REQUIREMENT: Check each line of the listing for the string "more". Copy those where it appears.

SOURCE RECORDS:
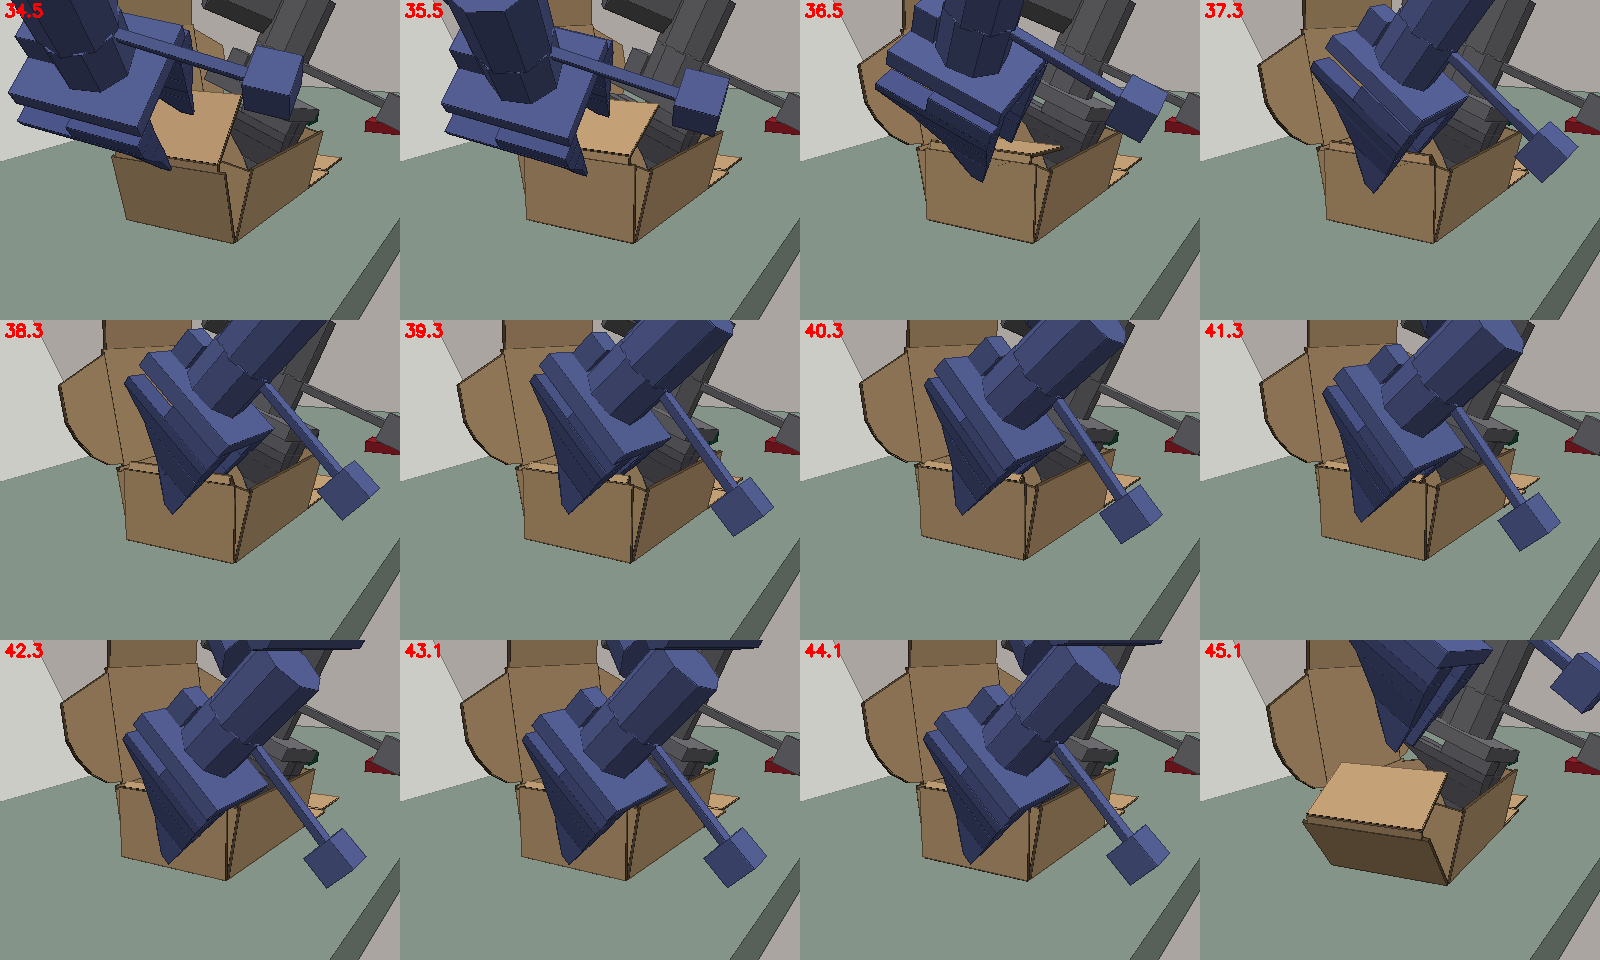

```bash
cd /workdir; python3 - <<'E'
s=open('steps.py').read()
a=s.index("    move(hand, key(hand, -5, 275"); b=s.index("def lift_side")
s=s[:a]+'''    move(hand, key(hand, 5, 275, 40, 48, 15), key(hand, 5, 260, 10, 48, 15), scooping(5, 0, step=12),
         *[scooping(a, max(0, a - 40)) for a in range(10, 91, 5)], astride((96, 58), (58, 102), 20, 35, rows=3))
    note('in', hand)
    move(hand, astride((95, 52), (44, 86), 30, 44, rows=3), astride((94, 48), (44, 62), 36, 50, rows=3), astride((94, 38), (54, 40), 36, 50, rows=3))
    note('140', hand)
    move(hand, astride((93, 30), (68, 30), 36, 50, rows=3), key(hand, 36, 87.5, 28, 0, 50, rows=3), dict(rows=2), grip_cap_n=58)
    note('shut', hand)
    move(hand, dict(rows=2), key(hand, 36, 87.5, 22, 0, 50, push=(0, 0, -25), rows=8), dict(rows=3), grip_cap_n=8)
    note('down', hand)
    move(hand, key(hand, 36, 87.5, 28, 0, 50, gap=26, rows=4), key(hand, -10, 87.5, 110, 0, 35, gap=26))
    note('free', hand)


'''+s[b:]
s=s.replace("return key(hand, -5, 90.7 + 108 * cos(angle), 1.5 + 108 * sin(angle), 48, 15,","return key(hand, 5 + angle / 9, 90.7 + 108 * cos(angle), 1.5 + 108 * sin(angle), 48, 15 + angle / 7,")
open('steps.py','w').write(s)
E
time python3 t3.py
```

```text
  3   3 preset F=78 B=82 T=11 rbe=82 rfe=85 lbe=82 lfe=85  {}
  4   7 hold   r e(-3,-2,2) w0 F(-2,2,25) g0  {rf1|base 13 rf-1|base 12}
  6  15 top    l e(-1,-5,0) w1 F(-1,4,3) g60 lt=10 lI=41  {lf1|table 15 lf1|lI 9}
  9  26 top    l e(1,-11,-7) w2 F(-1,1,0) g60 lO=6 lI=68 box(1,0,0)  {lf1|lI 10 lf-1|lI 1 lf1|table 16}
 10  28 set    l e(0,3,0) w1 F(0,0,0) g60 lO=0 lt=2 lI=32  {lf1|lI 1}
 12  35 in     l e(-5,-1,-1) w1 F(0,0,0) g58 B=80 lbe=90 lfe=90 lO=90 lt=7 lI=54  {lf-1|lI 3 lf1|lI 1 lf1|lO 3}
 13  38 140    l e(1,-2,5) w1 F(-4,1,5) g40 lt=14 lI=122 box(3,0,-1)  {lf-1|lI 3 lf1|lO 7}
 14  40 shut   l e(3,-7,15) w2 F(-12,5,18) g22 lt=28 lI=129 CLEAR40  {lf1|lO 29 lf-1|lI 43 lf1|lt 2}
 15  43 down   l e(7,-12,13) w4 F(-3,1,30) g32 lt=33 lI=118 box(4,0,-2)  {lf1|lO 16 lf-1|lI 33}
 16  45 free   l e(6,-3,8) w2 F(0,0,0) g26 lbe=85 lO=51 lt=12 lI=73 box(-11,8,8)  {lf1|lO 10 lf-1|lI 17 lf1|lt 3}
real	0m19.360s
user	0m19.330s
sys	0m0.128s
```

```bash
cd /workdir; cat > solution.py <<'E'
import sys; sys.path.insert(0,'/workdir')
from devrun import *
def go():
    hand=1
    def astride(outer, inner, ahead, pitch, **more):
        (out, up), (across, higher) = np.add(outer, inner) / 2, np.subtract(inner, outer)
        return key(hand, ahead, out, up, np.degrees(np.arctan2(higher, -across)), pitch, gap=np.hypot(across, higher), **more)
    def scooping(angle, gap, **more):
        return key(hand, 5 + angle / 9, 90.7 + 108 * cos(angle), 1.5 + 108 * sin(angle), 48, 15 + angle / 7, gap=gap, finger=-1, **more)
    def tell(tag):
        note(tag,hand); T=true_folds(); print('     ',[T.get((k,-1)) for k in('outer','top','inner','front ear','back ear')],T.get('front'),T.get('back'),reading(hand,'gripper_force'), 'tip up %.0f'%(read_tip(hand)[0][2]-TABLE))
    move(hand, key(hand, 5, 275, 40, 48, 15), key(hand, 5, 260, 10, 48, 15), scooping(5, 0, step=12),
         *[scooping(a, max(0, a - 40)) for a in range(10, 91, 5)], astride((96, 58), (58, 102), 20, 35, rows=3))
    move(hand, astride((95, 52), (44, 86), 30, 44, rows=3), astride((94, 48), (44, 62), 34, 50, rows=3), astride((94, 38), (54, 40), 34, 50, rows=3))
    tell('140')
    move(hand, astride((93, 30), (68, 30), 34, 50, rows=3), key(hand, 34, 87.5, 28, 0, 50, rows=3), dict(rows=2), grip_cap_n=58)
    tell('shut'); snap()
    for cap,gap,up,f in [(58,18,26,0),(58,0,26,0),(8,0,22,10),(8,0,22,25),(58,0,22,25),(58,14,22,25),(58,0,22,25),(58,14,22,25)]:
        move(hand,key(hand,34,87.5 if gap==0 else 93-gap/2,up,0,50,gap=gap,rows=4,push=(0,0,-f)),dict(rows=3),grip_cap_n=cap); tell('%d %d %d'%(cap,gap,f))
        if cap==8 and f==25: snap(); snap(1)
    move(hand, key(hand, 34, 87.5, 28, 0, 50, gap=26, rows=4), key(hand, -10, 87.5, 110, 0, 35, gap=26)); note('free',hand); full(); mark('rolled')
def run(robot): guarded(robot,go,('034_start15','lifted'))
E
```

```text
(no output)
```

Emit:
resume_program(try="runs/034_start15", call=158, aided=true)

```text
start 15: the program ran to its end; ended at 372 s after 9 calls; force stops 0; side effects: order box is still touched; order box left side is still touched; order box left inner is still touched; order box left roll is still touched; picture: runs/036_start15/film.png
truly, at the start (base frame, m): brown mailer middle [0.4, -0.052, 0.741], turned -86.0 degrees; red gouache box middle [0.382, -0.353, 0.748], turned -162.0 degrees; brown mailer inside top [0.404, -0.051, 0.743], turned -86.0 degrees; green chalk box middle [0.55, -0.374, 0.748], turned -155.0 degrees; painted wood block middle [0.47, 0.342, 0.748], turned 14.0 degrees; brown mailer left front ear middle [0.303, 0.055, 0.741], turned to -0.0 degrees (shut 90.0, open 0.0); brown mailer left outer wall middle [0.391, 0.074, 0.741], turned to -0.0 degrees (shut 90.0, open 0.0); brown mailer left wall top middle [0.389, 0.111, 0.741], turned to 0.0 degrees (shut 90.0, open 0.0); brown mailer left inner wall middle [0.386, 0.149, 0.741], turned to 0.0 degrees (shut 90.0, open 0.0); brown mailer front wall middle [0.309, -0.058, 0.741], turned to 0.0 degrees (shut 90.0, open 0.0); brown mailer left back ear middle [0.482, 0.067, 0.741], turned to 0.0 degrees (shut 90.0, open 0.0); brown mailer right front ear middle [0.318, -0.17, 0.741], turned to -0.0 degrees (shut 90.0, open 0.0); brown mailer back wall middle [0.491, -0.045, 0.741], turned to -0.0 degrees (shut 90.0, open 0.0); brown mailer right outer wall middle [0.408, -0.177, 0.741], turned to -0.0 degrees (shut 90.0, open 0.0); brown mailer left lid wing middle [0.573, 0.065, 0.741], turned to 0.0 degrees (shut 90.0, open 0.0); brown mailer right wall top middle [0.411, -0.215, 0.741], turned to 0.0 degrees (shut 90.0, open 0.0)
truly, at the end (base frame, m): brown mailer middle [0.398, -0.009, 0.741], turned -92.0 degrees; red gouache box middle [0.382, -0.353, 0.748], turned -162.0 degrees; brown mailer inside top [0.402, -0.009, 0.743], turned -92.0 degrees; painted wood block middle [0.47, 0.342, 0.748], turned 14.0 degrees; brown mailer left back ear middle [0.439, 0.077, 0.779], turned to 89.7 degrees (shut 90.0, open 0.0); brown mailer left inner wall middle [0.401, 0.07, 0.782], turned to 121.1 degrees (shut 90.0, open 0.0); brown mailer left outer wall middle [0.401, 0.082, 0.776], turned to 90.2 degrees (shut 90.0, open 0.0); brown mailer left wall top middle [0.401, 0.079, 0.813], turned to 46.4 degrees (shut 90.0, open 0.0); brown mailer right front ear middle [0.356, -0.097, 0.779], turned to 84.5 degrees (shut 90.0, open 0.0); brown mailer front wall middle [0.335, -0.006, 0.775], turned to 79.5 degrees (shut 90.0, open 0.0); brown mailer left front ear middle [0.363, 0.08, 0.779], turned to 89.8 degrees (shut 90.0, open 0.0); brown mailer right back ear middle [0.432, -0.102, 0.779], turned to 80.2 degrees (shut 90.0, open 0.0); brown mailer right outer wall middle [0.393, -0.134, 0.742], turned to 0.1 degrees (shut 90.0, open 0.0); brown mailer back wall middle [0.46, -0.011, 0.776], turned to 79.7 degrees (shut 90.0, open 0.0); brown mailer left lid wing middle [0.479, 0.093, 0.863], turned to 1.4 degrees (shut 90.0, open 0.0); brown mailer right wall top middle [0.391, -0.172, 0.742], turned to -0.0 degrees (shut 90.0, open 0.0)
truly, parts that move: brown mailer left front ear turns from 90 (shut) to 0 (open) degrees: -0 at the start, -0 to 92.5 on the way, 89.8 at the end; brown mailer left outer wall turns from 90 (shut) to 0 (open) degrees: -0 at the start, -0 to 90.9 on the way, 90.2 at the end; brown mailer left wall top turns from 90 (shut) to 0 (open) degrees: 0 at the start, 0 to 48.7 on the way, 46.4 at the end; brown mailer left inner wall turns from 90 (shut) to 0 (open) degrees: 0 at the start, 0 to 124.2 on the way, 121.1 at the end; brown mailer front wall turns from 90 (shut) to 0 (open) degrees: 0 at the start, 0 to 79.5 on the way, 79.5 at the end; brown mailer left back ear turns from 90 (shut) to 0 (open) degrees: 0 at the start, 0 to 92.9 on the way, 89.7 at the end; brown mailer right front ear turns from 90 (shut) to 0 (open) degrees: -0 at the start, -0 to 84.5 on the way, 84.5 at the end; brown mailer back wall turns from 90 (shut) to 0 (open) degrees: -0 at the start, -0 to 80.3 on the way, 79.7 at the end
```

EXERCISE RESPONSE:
    def astride(outer, inner, ahead, pitch, **more):
        return key(hand, ahead, out, up, np.degrees(np.arctan2(higher, -across)), pitch, gap=np.hypot(across, higher), **more)
    def scooping(angle, gap, **more):
        return key(hand, 5 + angle / 9, 90.7 + 108 * cos(angle), 1.5 + 108 * sin(angle), 48, 15 + angle / 7, gap=gap, finger=-1, **more)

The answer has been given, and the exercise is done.